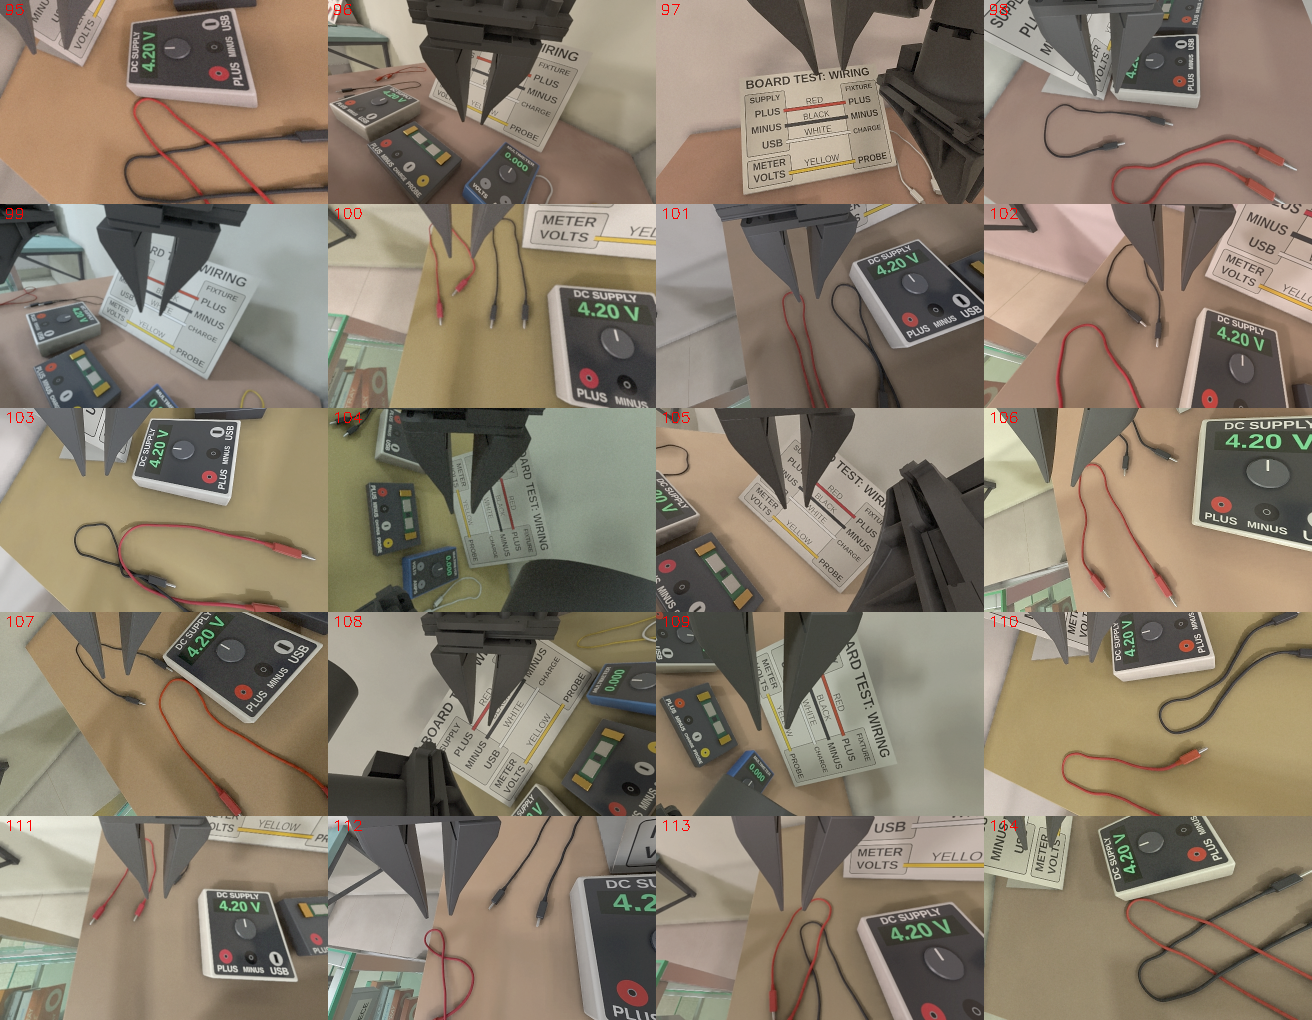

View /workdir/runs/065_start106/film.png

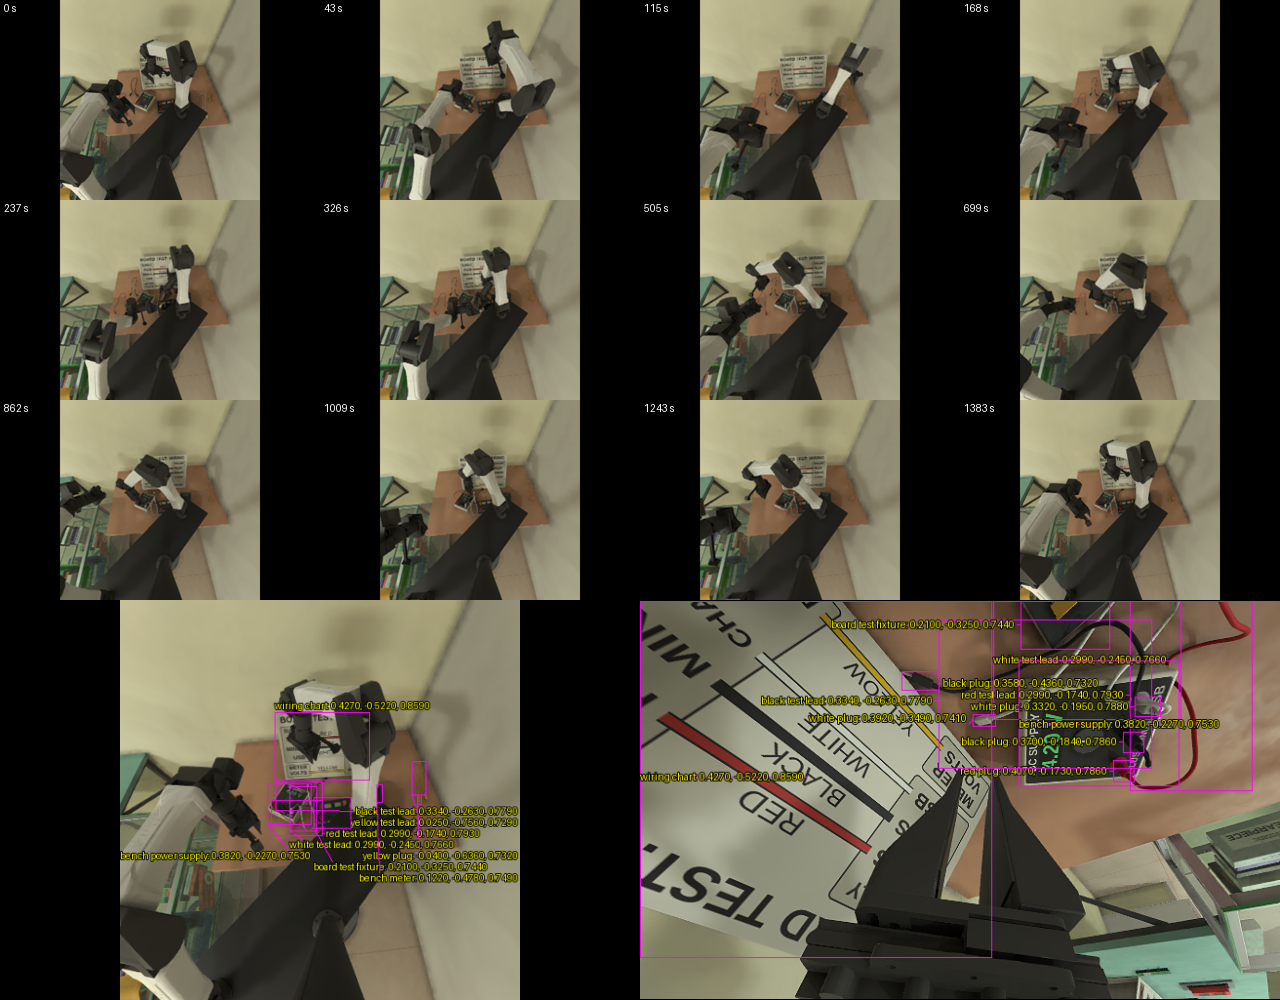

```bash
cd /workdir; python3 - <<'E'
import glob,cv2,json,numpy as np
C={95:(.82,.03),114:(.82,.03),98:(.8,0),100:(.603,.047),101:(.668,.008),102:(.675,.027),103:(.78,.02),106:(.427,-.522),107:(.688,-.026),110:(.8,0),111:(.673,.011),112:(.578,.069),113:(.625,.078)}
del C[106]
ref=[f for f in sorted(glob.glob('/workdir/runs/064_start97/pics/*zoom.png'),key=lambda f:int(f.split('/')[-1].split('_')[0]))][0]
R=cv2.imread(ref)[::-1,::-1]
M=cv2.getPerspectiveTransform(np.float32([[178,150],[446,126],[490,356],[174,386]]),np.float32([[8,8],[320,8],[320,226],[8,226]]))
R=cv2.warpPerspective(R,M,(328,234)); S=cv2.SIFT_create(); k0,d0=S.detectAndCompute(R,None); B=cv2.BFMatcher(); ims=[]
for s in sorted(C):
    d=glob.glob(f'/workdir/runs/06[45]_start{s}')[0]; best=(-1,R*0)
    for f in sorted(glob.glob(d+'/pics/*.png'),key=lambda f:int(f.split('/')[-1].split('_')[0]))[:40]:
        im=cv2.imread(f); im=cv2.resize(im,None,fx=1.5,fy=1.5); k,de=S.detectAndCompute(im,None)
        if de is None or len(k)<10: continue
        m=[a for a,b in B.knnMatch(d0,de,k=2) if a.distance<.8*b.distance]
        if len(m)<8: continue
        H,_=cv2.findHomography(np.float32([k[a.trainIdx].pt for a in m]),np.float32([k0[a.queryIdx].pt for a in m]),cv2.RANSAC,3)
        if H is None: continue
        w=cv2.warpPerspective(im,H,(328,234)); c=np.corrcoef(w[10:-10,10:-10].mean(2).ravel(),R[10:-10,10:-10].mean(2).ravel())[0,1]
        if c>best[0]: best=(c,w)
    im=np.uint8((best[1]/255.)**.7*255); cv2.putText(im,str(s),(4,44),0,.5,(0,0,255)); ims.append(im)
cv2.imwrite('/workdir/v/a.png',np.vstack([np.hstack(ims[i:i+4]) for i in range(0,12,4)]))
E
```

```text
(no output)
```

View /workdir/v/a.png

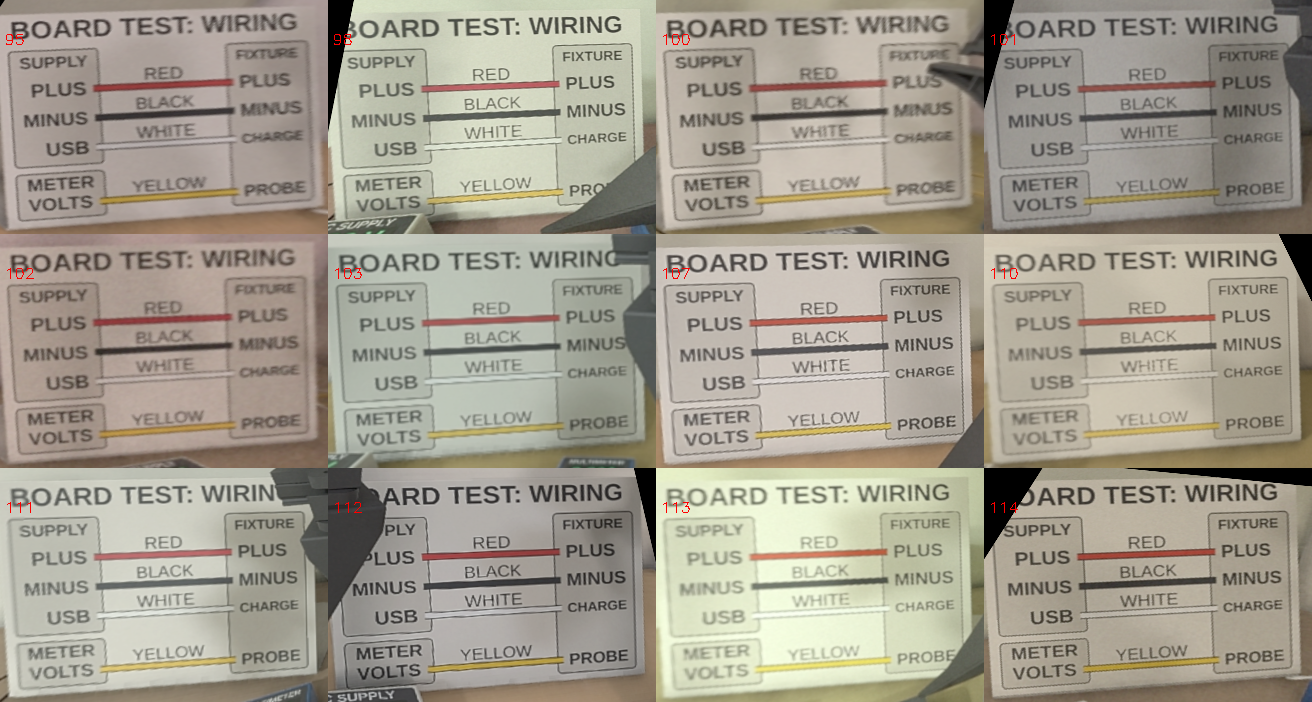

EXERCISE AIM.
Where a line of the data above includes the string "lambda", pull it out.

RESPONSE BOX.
ref=[f for f in sorted(glob.glob('/workdir/runs/064_start97/pics/*zoom.png'),key=lambda f:int(f.split('/')[-1].split('_')[0]))][0]
    for f in sorted(glob.glob(d+'/pics/*.png'),key=lambda f:int(f.split('/')[-1].split('_')[0]))[:40]:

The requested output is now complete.